Carter, you know doubt recall, was a completely out-of-nowhere pick by the Rangers this past summer, a 17 year old outfielder from Elizabethton, Tennessee, who most folks who follow amateur ball closely hadn’t even heard of. There was much mockery of the pick, with a lot of fans assuming that the Rangers were having money problems and were taking guys who would sign for peanuts in order to save money (that wasn’t the case — the Rangers used their entire draft bonus pool). The organization expressed confidence in the selection after the fact, saying they felt this is someone who would have been on everyone’s board had COVID not canceled the 2020 high school seasons, and that they felt this is someone they were simply ahead of the curve on.
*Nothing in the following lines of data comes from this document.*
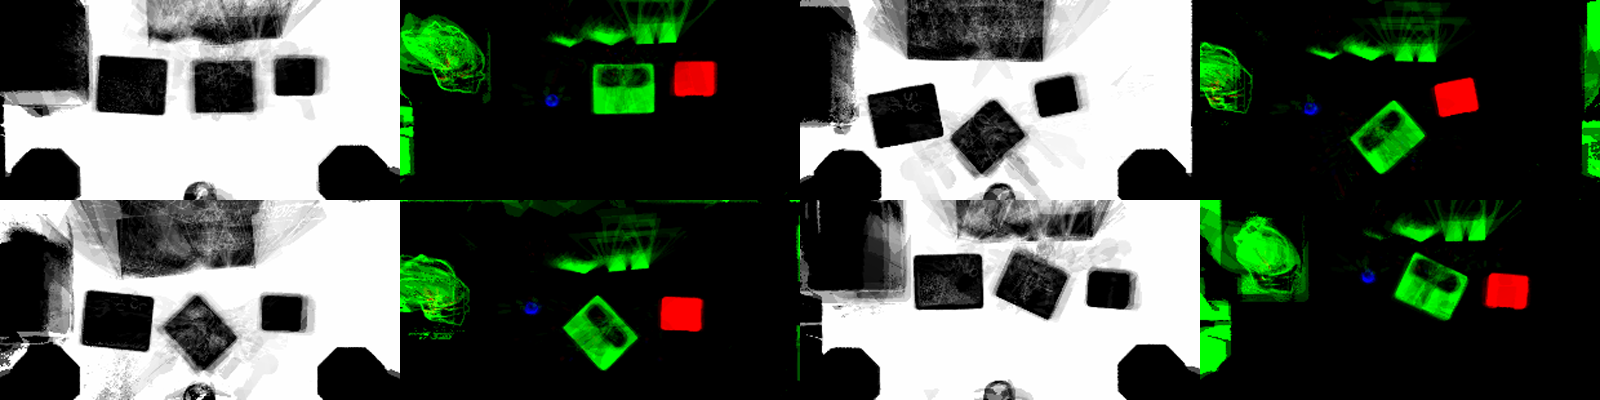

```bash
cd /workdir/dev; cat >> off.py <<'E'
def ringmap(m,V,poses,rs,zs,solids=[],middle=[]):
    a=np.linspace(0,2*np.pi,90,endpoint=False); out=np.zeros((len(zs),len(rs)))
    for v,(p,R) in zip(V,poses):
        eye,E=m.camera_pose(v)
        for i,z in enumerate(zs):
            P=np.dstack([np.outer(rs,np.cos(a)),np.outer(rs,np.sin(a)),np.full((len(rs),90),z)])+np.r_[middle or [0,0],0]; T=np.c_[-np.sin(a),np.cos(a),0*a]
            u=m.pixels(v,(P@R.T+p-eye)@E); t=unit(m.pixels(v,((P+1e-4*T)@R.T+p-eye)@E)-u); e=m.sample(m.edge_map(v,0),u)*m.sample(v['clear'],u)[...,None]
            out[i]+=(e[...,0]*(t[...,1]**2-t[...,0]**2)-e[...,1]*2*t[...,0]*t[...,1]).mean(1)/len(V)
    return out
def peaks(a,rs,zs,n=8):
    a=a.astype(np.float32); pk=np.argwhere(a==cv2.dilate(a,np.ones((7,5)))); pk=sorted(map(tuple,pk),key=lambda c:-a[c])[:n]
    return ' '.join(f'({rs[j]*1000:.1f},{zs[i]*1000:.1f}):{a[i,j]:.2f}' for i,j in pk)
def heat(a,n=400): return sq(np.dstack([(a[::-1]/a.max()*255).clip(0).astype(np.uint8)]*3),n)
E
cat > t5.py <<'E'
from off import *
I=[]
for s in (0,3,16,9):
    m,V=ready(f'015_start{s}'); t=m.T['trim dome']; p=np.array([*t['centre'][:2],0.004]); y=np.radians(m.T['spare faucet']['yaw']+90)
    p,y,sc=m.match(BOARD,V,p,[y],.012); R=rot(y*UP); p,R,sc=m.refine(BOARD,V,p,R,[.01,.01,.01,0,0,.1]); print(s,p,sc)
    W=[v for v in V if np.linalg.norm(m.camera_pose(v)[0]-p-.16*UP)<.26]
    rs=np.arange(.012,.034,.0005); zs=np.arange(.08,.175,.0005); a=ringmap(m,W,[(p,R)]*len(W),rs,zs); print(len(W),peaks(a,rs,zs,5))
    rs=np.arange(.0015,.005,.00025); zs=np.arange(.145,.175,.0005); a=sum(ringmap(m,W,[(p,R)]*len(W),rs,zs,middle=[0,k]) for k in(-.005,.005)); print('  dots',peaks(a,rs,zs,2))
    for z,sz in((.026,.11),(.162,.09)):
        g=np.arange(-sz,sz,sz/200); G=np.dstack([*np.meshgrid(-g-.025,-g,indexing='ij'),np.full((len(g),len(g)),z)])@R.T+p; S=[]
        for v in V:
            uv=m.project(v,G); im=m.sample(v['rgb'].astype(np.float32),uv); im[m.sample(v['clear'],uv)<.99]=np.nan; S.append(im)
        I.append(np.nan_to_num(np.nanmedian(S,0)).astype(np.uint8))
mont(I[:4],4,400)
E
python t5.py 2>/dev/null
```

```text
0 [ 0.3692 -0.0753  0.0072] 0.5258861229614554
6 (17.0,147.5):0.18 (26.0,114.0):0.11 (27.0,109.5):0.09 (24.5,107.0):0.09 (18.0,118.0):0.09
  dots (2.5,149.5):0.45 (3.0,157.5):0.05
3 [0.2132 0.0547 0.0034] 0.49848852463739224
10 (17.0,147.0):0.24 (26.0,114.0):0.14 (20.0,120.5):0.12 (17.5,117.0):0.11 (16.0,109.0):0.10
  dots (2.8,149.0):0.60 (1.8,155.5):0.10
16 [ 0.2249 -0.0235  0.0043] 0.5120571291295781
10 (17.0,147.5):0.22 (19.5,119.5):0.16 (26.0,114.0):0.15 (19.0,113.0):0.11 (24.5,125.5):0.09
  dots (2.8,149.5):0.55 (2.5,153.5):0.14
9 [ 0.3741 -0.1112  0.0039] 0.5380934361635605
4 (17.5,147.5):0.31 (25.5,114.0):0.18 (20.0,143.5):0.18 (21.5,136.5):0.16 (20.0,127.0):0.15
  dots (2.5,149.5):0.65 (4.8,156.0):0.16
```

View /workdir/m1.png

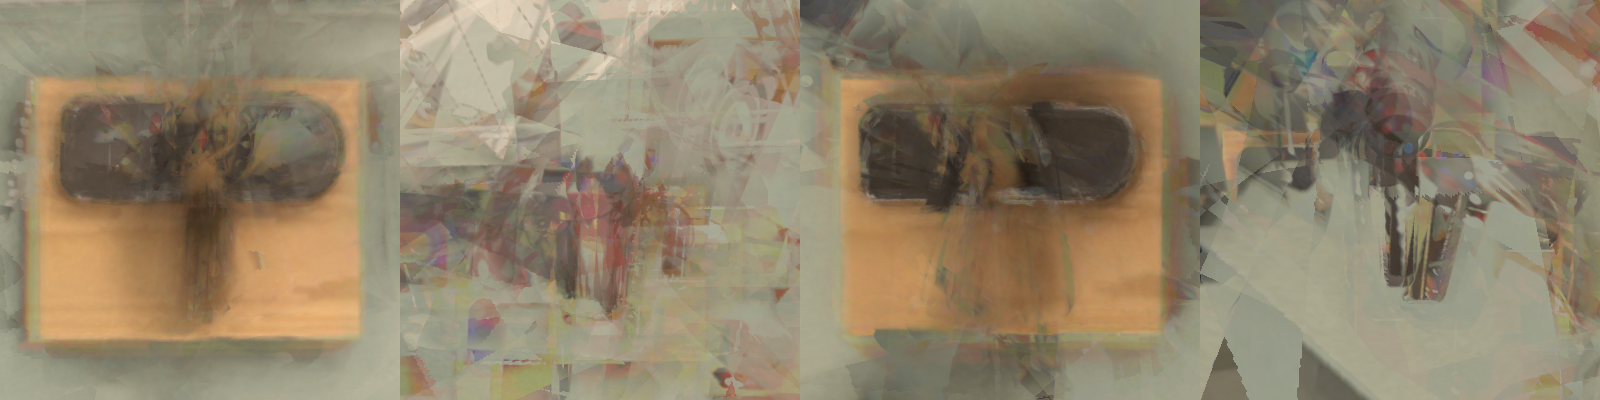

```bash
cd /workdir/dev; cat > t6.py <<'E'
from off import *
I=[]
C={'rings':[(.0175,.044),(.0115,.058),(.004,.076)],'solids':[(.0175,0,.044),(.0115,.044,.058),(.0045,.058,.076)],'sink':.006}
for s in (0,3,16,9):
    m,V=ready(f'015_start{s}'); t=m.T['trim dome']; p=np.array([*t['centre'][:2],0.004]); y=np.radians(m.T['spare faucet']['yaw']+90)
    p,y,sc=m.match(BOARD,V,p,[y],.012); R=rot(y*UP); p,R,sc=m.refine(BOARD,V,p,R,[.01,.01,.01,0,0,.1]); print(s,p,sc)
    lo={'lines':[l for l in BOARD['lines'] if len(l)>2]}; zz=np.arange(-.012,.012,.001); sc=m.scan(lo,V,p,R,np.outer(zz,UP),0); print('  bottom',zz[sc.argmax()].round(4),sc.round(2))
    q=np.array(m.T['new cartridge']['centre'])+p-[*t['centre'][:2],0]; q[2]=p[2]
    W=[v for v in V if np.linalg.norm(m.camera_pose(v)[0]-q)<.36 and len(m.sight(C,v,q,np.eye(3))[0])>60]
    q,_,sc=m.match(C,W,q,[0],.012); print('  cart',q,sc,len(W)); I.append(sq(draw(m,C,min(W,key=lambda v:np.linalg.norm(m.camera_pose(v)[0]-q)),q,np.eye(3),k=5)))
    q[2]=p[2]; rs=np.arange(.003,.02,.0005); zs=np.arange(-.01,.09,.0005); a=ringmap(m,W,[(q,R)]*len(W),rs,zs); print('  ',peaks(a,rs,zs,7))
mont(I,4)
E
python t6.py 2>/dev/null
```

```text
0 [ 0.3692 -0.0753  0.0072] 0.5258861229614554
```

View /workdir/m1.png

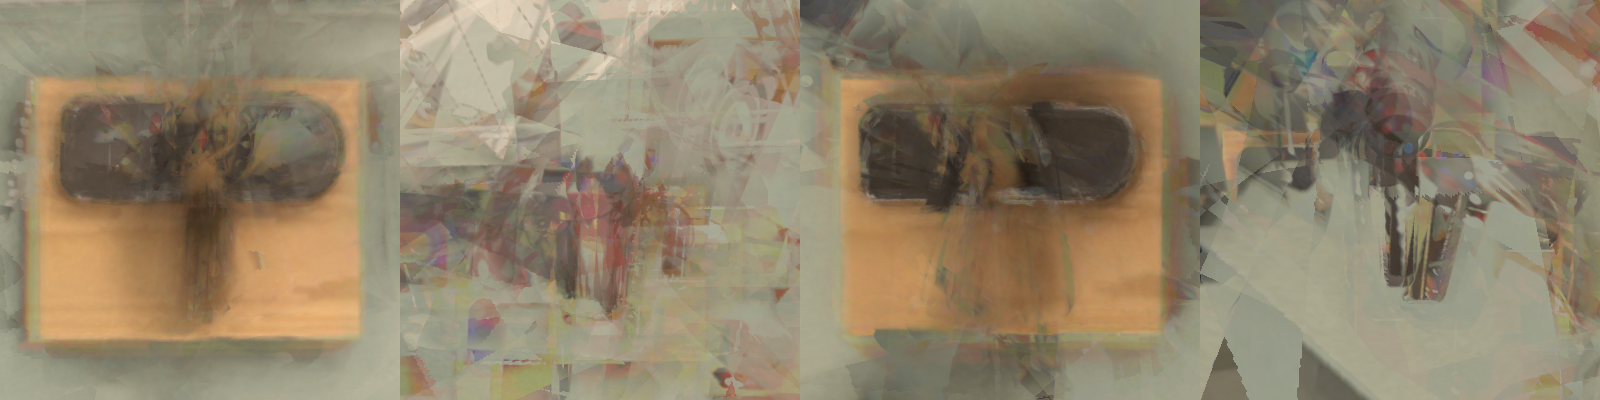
That explanation was, of course, sneered at by many, with there being scoffing that the team was being too cute and should just take the top guy on the consensus boards, rather than reaching for someone nobody had heard of. The fact that the Kansas City Royals were reportedly prepared to take Carter in the third round (and the Royals’ third round pick was ahead of the Rangers’ pick, meaning that Texas couldn’t expect him to be available in the third round) didn’t change many minds on the issue.
Carter was part of the Rangers’ Instructional League team, and despite being one of the youngest players in Arizona at Instructs, word is he turned a lot of heads around baseball with his performance at the plate. BP specifically says he “absolutely destroyed the ball against a higher level of arm” than usually is at Instructs, in noting that he could be “on the national scene as soon as next season.”
Baseball Prospectus also had four Rangers on their top 101 list, for what it is worth, and the note on Carter is eye-opening, but as we all know, he’s going to have to show that he can do it once the 2021 season starts. That being said, it is sounding more and more like Carter may start the year in full season ball, rather than playing in the complex league...and if Carter performs in A ball as an 18 year old, the questions about taking him in the second round are going to end up being moot.